I did go and have a look at suicides and happy pills

- suicides ... meh... but happy pills - they seem to be flying off the shelves....

Jan 10, 2021 at 1:53 PM | Registered Commentertomo

tomo, thanks for the suggestion.

Meanwhile I found an Imperial College London website suggestion that in high-income countries, the IFR is about 1.15% (it's supposedly much lower in low-income countries - I assume the difference is down to higher-income countries having an older population on average).

Assuming that IFR figure is correct, and extrapolating from it, it might suggest that something over 9 million people have been infected in the UK so far - so quite a way to go to any thoughts of "herd immunity" after all. I fear January is going to be grim.

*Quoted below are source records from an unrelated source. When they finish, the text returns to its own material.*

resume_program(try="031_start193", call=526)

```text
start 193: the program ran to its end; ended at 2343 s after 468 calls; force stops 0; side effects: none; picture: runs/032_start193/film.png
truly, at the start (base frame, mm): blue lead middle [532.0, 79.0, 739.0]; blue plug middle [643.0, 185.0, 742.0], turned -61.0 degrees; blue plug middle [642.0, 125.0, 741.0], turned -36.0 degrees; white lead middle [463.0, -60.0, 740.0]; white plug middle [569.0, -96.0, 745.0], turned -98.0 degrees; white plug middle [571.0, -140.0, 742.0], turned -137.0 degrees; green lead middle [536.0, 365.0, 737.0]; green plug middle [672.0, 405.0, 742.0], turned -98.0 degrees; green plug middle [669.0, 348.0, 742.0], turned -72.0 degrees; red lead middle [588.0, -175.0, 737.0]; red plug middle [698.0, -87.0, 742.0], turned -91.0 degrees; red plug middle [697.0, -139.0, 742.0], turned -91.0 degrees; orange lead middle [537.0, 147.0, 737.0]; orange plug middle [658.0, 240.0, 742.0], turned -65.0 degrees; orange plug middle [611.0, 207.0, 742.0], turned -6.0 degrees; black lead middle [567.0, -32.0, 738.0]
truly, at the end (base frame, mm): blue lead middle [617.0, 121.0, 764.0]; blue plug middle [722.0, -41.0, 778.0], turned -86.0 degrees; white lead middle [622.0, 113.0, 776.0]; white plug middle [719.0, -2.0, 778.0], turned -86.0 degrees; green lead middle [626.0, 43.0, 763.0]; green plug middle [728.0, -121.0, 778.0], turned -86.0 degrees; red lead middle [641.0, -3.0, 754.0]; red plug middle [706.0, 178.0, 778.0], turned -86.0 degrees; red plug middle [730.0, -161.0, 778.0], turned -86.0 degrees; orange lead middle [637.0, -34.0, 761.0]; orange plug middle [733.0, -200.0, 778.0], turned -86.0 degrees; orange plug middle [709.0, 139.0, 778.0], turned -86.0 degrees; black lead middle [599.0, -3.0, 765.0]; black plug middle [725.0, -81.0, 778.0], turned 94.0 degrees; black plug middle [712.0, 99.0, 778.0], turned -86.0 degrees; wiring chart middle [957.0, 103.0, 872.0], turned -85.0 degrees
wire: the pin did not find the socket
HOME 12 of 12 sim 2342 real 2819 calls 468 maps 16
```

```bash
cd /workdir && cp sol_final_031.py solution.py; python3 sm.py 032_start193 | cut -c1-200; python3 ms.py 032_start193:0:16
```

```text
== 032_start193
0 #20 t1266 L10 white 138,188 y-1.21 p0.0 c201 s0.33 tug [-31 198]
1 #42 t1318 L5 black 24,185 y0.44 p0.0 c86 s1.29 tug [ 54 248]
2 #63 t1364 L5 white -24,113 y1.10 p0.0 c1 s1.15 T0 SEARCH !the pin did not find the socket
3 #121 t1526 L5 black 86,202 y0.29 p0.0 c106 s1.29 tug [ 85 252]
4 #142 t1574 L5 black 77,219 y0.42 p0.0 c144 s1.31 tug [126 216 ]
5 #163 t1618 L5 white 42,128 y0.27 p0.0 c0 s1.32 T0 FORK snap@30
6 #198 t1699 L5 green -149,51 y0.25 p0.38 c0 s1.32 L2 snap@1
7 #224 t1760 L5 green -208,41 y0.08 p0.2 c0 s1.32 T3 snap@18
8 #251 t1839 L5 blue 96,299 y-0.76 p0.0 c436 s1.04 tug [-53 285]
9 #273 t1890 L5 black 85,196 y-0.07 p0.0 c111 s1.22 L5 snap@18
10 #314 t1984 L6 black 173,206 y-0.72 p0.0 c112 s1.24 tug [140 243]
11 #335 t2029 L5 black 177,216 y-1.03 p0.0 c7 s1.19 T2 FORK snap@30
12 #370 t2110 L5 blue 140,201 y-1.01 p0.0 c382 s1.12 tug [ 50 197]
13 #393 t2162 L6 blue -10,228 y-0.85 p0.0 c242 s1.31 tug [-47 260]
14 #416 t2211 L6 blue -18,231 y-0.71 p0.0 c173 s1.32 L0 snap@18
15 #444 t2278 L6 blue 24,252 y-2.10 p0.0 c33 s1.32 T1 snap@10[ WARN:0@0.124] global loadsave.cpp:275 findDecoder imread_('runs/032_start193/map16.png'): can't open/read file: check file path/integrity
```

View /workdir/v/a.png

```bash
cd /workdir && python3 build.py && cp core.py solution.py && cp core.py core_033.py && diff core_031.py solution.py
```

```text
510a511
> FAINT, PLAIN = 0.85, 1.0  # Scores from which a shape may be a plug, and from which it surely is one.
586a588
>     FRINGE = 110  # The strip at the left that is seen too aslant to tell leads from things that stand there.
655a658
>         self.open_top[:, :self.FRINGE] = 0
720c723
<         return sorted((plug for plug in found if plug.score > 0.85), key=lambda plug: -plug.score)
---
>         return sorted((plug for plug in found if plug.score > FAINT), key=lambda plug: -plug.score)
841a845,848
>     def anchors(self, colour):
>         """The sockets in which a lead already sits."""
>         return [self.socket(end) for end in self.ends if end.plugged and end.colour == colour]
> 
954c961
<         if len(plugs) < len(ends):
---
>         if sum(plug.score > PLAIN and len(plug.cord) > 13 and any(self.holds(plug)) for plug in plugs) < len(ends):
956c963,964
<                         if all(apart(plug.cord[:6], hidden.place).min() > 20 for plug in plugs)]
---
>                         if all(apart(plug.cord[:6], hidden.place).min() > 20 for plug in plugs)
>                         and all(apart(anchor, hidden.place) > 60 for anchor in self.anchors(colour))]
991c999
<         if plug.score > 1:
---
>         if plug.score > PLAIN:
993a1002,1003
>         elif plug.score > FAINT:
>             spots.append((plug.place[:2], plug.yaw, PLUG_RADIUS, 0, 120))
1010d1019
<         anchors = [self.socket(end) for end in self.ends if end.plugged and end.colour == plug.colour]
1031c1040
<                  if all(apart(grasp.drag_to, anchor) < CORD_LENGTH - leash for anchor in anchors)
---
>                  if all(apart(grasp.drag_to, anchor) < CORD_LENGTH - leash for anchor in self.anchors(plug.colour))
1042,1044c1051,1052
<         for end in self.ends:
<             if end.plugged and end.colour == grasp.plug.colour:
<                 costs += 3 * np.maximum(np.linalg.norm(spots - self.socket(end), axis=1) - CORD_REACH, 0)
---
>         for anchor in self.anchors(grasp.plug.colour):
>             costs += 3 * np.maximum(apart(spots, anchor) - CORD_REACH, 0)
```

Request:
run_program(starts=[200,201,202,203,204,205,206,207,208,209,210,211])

Jan 10, 2021 at 3:48 PM | Unregistered CommenterMark Hodgson

Just now the Telegraph reports that the scientists have modelled that 1 in 5 people in England have had the disease. I'm guessing that it would be lower in the other regions? London would be higher than England as a whole. Only another 40-60 million to go before herd immunity.

We're at about 80,000 deaths now with about a thousand people a day. We've reached the spring peak. A percentage of people who caught covid over the last 2 weeks are now doomed. If deaths follow cases then the current levels of deaths could double in that time, give or take the vaccine kicking in and/or hospitals running out of care. It's too hard to say if cases are now responding to lock down.

These figurd tie in with a cfr of 1.3 at the start and a fall to about half that now. Non covid excess deaths will also start ramping up too. Very grim.

Jan 11, 2021 at 1:01 AM | Unregistered CommenterTinyCO2

Oopse, I meant 40-60% to go

Jan 11, 2021 at 1:04 AM | Unregistered CommenterTinyCO2

https://www.dailymail.co.uk/news/article-9127059/One-FIVE-people-coronavirus-modelling-suggests.html

Hmmm, the DM has more information about the study and it's not a government result. Not necessarily any less rigorous but the conclusions about herd immunity are not so solid. The article inadvertantly points out that those areas supposedly almost at herd immunity are 'struggling'. OK some of that may be due to taking cases from other areas but then again it might not. Infection levels might be arrived at quicker in London but herd immunity will also be much higher. Proximity and mixing mean that the disease can spread more easily.

The research also makes the mistake of assuming that mortality is the same for different races and that appears to be not the case. So an area with a lot of BAME might have a higher death rate but appear to be further through the pandemic.

That said, I wouldn't be surprised if we're rapidy getting to 20%. But 20% is not herd immunity. Typically there are lies that the 'official' figure is much lower, only using the tested total. Nobody from government has suggested that the tested positive figure is the same as all the cases but it does indicate a direction of travel. Because of the complexity, the government only releases the figure for those it estimate have had it about every month or so. A lot has happened in the last month or so.

Just eyballing the death chart, the second wave is now bigger than the first. If the chances of dying have halved and in the summer 6% were supposed to have had it then 6 + 2*6 = 18%.

Of course the DM was the same paper that told us the second wave wasn't going to happen. Then it said it wouldn't reach the same level as the first wave. Despite the lock down brake, the wave will probably reach at least twice the first.

Jan 11, 2021 at 12:24 PM | Unregistered CommenterTinyCO2

When in hospital with Covid I joined a huge investigation into the benefits (or otherwise) of different medications by taking one of several medications or possibly a placebo. This is billed as the Randomised Evaluation of COVID-19 Therapy (RECOVERY) Trial:the largest trial in the world to find effective treatments for patients in hospital. Today I received a letter thanking me for my participation in the trial and providing me with some of their early conclusions.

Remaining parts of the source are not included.